Mousse caseira
“Saiba-se
antes ler neste acompanhamento jocoso das piruetas marcelinas uma irresistível
simpatia posta em humor por travessuras para mim ainda mais atraentes dado o
enfadamento que a solenidade me provoca(...)”
Natália Correia. Recomendação
Introdutória in O Corvo. 1989.
A RTP engana-se
(por vezes) e presta assim um verdadeiro serviço aos telespetadores. Foi o caso
da série “3 mulheres” recentemente exibida no canal público. A série dá-nos um
retrato muito interessante do nosso país entre 1961 e 1973 através de 3
mulheres que naquela altura - e no Portugal macho e xaroposo de então - se
distinguiram: Snu Abecassis, Vera Lagoa e Natália Correia. Não há como não
ficar fascinado com a poetisa Natália Correia interpretada, de forma brilhante,
por Soraia Chaves. A mulher tem tudo, tem graça, tem cinismo, tem uma
incontrolável liberdade. Revi por influência da série a antologia da poetisa,
da editora Dom Quixote fundada por Snu, que comprei há mais de vinte anos e que
havia mal lido com a rapidez de um melro. E os livros têm esse sentido. Sabem sempre
esperar, silentes, pelo momento oportuno, por isso eu os compro. Li na
antologia um conjunto de poemas em que ela troça de forma desbragada de Marcelo
Rebelo de Sousa que na altura se candidatava à presidência da Câmara de Lisboa.

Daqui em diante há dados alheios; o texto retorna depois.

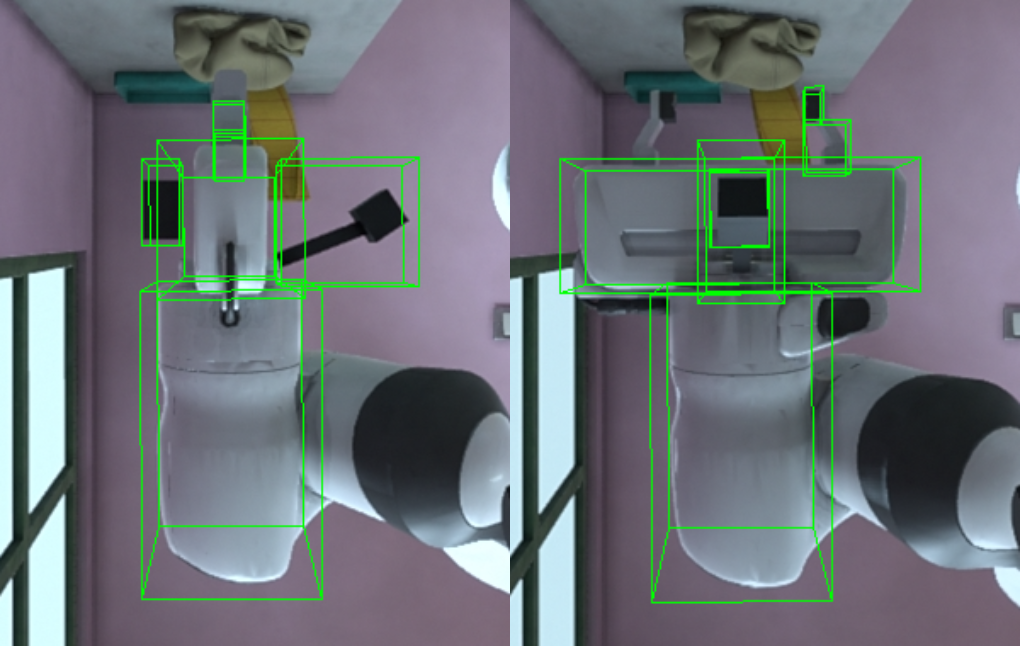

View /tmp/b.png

E o mais espantoso é que esses poemas foram publicados no jornal O Corvo, o jornal da campanha da
coligação eleitoral autárquica que o sustentava! É gozo e premonição: “Estremece
Aníbal com o pardal fadista/ que aquilo é treino para o último regalo:/
escaqueirar o reinado cavaquista/ e sobre a tumba, por fim, cantar de galo”.
Gozar com o candidato no jornal do candidato é incrível e hoje até (possivelmente)
obsceno neste Portugal “moderno”. O que só ficou e fica bem a Marcelo.
Não gostar de
Marcelo é como não gostar de Frank Sinatra, do seu swing, por causa daquele pormenor relativo ao ajuntamento
organizado de italianos de que o acusam. Não gostar de Marcelo é contudo muito
modernozinho, é contracorrente, é hype,
é ter e assumir um problema com o óbvio.
É evidente que o
homem exagera. O telefonema àquela rapariga é um disparate próprio de quem
deveria dormir um bocadinho mais e não o faz. Mas ninguém, acho, é capaz de o
imaginar desonesto como o pessoal dos robalos ... que é o que mais há. E, se o
ouvirem sem preconceitos, encontramos um homem genuinamente preocupado com os
seus concidadãos. O problema de Marcelo é outro: fizemo-lo presidente na época
de ouro dos grunhos. Olhámos para as outras nações e vemos que os grunhos tomaram
o poder, e Marcelo é tudo menos grunho, é, pelo contrário, um espécime perfeito
do anti-grunho. E isso está fora de moda. O problema dos dias de hoje comparado
com os dias de ontem é que os grunhos já não têm vergonha de se reverem noutros
grunhos, coisa que dantes não acontecia com a frequência assustadora a que hoje
assistimos. Em Portugal ainda não, à exceção do futebol.
Se nós,
vitorianos, tivéssemos os resultados desportivos que o nosso arqui-rival Braga
tem tido nos últimos anos, já de há muito que estávamos encerrados para unicamente
festejar o nosso clube. Aliás o Vitória ter tão parcos resultados desportivos e
uma massa associativa tão fiel, apaixonada e presente seria aliás um
justificado motivo para se ser ateu. Não é possível que Deus, existindo, não
recompense devidamente esta paixão. Não é possível que Ele vá precisamente
descansar quando cantamos em uníssono oiçam
bem/ a força do nosso amor/ o Vitória somos nós/ até morrer.
Mas o Braga está
tão à frente que até foi jogar para Vila Verde. Abandonar o estádio 1º de Maio
foi um erro estúpido e caro para os nossos (estimados) rivais. Sempre
simpatizei com o velho, bonito e imponente estádio do Braga, até porque
assistindo aos jogos do Vitória sempre na bancada Sul tinha a estranha noção de
que o nosso concelho só terminaria, vá lá, perto da linha do meio campo. O
Vitória conservou, com muita luta é certo, o estádio na cidade no coração do
concelho onde os estádios devem estar. Coimbra felizmente também fez o mesmo. Na
altura havia outros interesses ... assumi, enquanto vereador, como outros o
fizeram, a responsabilidade de o manter na cidade e hoje tenho indisfarçável
orgulho na posição então tomada.
Um clube como o
nosso tem de estar onde os adeptos estão. As “operações urbanísticas” são,
quase sempre, um eufemismo para coisas que nada têm a ver com o interesse do
clube. Quando se fala em “terrenos” há que estar alerta. Arrancar o coração do
peito para o pôr na barriga da perna é fatal. Nunca funciona.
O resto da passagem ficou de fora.